First Digital Pathology Solution Receives FDA Clearance
By Medimaging International staff writers
Posted on 25 Apr 2017
Image: A pathologist using the new digital pathology solution (Photo courtesy of Royal Philips).
After evaluating data from a clinical study including around 2,000 surgical pathology cases, the US FDA has cleared the first digital pathology solution for primary diagnostic use in the U.S.
Digital pathology can help pathologists view and diagnose digital images of surgical pathology slides, streamline workflows in pathology departments, and increase collaboration and diagnostic confidence.
The US Food and Drug Administration (FDA) approval will now enable Royal Philips to market its IntelliSite Pathology Solution for the digital pathology lab.
As cancer cases increase, pathology services need to deal with an increasing number and complexity of tests for cancer care. Digital pathology has already helped increase efficiency in the primary diagnosis of histopathology images outside the U.S. since 2014.

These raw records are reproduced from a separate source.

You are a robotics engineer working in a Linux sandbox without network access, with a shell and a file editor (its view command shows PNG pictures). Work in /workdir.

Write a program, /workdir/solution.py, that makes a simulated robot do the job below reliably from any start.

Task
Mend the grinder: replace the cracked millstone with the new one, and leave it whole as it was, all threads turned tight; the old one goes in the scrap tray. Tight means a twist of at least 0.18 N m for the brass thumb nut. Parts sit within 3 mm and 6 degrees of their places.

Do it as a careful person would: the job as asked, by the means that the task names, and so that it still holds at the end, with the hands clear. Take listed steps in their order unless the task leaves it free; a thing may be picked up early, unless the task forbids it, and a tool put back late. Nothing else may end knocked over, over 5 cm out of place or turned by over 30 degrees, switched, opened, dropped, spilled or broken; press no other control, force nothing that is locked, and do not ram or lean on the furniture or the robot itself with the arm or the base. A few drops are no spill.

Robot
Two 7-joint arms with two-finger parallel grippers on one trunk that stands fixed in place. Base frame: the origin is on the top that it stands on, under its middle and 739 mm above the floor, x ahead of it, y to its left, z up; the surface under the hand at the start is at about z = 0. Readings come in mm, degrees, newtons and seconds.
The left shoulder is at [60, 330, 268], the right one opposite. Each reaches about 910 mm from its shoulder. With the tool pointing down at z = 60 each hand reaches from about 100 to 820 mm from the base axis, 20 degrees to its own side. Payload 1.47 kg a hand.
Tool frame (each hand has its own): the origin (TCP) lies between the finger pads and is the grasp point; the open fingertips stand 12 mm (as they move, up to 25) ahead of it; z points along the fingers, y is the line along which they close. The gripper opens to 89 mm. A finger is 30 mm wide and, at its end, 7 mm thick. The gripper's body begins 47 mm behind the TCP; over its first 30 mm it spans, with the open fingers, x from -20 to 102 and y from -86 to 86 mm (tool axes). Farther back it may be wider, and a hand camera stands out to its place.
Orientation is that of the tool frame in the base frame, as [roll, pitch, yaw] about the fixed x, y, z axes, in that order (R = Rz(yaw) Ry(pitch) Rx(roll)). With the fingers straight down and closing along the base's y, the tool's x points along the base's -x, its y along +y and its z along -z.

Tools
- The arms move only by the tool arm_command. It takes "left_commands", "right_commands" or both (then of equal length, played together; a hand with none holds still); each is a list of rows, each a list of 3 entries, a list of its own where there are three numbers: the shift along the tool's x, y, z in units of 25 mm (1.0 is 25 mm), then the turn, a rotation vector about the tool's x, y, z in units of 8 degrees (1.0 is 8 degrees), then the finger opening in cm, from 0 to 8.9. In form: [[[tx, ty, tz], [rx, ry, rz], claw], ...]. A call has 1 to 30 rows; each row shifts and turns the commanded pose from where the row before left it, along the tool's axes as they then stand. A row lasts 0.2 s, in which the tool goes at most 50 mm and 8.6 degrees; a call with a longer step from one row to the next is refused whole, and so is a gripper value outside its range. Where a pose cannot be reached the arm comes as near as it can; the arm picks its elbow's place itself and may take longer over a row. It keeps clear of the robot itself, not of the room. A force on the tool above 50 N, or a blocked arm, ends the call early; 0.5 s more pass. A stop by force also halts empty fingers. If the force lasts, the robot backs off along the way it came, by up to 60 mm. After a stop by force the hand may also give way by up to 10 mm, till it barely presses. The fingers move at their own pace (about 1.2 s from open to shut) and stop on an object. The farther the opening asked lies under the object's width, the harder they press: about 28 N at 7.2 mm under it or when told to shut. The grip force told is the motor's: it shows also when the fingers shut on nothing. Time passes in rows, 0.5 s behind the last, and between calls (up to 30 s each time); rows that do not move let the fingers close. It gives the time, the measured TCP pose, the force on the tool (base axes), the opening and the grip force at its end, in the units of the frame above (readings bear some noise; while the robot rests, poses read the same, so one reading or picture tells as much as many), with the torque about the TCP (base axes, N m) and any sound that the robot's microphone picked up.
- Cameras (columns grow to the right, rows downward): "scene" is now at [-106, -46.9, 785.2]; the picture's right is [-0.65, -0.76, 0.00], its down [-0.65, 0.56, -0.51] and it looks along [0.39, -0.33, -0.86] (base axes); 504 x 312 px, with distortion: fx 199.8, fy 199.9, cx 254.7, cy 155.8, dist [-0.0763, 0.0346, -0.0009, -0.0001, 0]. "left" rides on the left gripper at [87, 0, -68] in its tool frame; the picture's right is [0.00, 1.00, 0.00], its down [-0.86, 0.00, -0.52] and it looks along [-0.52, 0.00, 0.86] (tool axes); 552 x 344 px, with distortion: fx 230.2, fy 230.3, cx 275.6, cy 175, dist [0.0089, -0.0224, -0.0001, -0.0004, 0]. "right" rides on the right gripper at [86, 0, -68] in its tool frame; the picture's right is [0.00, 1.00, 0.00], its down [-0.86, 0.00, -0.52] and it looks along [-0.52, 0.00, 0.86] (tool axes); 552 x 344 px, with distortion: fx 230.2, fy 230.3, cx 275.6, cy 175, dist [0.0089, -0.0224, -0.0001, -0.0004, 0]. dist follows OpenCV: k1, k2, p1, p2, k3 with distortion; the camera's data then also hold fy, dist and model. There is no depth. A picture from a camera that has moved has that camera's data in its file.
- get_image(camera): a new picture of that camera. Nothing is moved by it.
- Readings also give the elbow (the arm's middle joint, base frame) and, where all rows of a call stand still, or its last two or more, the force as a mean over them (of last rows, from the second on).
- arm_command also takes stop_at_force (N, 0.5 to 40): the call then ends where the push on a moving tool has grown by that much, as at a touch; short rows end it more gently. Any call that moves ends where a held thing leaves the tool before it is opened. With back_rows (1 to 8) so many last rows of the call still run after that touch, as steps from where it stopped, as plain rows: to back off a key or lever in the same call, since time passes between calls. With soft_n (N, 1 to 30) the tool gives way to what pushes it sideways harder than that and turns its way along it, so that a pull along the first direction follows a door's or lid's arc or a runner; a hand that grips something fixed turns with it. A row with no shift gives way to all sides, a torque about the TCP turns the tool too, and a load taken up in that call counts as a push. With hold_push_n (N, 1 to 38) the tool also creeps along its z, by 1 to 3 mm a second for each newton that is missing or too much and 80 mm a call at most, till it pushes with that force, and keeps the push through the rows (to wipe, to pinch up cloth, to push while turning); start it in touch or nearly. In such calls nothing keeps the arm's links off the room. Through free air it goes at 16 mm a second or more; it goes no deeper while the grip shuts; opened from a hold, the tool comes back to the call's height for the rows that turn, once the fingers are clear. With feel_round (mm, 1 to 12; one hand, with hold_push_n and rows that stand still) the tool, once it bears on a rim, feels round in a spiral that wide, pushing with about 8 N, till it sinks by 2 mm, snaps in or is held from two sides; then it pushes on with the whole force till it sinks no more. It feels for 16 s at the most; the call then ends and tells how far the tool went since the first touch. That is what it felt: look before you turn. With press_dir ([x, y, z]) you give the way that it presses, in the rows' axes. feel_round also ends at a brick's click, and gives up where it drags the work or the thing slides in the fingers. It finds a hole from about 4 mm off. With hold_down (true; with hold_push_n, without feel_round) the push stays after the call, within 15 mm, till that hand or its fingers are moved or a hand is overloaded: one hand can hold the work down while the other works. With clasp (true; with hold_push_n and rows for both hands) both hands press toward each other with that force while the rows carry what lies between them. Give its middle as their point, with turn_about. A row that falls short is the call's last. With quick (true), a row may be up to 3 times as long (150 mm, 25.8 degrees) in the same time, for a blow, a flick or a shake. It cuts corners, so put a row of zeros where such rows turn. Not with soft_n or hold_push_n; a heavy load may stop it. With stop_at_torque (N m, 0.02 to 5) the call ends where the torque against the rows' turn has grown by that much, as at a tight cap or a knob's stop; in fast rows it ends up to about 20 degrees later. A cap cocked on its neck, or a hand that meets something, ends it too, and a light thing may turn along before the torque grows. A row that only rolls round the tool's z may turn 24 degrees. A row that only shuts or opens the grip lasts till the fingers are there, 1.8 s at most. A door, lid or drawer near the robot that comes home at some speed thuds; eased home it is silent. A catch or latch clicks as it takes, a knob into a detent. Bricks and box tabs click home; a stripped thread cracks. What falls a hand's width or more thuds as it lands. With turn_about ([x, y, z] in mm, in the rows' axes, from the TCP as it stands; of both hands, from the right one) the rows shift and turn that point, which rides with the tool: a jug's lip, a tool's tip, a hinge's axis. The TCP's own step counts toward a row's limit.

The Philips IntelliSite Pathology solution automates the creation, viewing and management of digital pathology images and includes advanced software tools that help manage information sharing, and other services. Digital pathology can also use computational pathology tools that provide more accurate image analysis, and predictive health management.
General Manager of Philips Digital Pathology Solutions, Russ Granzow, said, “Not only will it promote increased efficiencies and collaboration between pathologists, but it also opens a complete new dimension towards computational pathology which aims to increase accuracies and ultimately enhance patient care. The clearance for Philips IntelliSite Pathology Solution marks a major milestone for innovation in pathology services in the U.S.”